Is there a faster way? Also a way that does not make me edit the shapefile (by creating that “rev” field)?

3 Answers

If you can connect the shapefile with Excel file using join by attribute, then you can simply save the joined file as a new shapefile and the link will exist permanently.

In this case, Rev field which exist in Excel file will be written / transferred to shapefile and you can filter the new shapefile by Rev field.

Answered by ahmadhanb on April 3, 2021

You can temporary join table to your shapefile via Joins tab in layer properties.

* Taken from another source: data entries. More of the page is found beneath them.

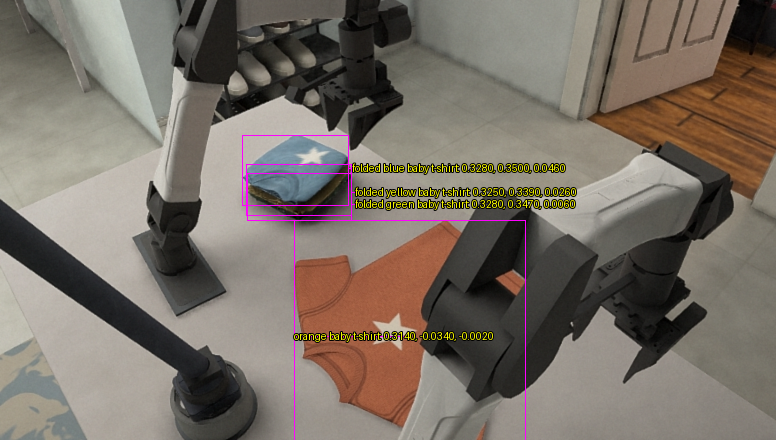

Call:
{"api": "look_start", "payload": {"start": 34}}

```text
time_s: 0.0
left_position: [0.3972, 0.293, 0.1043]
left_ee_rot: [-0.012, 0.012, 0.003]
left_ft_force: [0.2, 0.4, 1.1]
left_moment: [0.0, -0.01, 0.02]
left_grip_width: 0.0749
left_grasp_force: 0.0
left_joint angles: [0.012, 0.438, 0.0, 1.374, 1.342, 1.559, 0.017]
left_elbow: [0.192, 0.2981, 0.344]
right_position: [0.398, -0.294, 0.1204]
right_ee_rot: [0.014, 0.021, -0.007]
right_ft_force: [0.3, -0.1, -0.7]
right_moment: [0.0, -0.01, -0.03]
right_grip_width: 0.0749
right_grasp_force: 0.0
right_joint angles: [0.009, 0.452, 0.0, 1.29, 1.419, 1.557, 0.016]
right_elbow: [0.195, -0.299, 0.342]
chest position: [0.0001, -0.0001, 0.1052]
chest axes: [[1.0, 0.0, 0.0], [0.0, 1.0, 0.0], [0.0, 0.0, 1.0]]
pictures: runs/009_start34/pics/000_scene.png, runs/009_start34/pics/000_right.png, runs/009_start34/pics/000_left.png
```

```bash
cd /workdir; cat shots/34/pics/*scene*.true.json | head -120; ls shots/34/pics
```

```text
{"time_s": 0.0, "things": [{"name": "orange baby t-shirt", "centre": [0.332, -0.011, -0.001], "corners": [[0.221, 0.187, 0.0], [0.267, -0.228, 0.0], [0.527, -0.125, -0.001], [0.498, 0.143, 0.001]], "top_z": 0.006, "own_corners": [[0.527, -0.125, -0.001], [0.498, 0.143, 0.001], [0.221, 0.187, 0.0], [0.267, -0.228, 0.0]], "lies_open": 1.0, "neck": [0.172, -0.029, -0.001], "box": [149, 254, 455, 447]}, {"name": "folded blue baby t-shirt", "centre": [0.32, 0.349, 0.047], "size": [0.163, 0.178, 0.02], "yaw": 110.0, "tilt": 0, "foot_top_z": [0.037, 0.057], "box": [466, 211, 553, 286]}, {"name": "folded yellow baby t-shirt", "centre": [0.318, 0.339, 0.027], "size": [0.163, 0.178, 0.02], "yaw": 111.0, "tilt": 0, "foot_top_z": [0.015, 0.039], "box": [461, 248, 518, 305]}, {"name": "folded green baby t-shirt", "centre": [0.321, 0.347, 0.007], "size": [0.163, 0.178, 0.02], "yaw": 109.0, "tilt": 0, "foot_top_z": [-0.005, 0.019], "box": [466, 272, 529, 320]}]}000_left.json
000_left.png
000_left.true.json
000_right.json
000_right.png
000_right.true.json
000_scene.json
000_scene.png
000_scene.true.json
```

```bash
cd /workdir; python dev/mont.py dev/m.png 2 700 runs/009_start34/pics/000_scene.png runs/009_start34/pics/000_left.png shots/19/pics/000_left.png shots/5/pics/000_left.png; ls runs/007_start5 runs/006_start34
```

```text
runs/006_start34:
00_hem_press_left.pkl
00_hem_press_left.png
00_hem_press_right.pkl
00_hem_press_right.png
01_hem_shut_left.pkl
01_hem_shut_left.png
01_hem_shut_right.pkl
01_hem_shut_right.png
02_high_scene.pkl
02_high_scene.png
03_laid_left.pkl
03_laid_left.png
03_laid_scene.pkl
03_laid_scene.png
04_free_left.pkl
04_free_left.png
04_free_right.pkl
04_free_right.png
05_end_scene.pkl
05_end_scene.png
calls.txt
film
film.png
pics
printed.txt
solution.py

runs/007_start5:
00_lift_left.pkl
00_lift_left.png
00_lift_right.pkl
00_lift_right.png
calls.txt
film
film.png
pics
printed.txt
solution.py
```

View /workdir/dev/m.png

  1. save your table as .csv
  2. load the CSV using Add Delimited Text Layer...
  3. go to Joins tab in shapefile layer properites, and hit the + button
  4. make a join by setting your id

enter image description here

Done, the CSV values append to your shapefile remaining in CSV (not writing to shapefile). You can also edit the CSV values in external spreadsheet editor (Calc, Excel, etc.). When you remove the CSV from your QGIS project, the connection (attributes from shapefile) is also removed.

Answered by Oto Kaláb on April 3, 2021

The only faster way of doing this beyond the other answers is to automate it using python/pyqgis (creating the join, iterating through the join layer and looking for successfully joined features, and commuting the attribute edit). Here's a tutorial on the joining part.

https://www.qgistutorials.com/en/docs/performing_table_joins_pyqgis.html

The other parts you should be able to find more code examples by using various keyword searches like "pyqgis commit edit" or "pyqgis get layer features".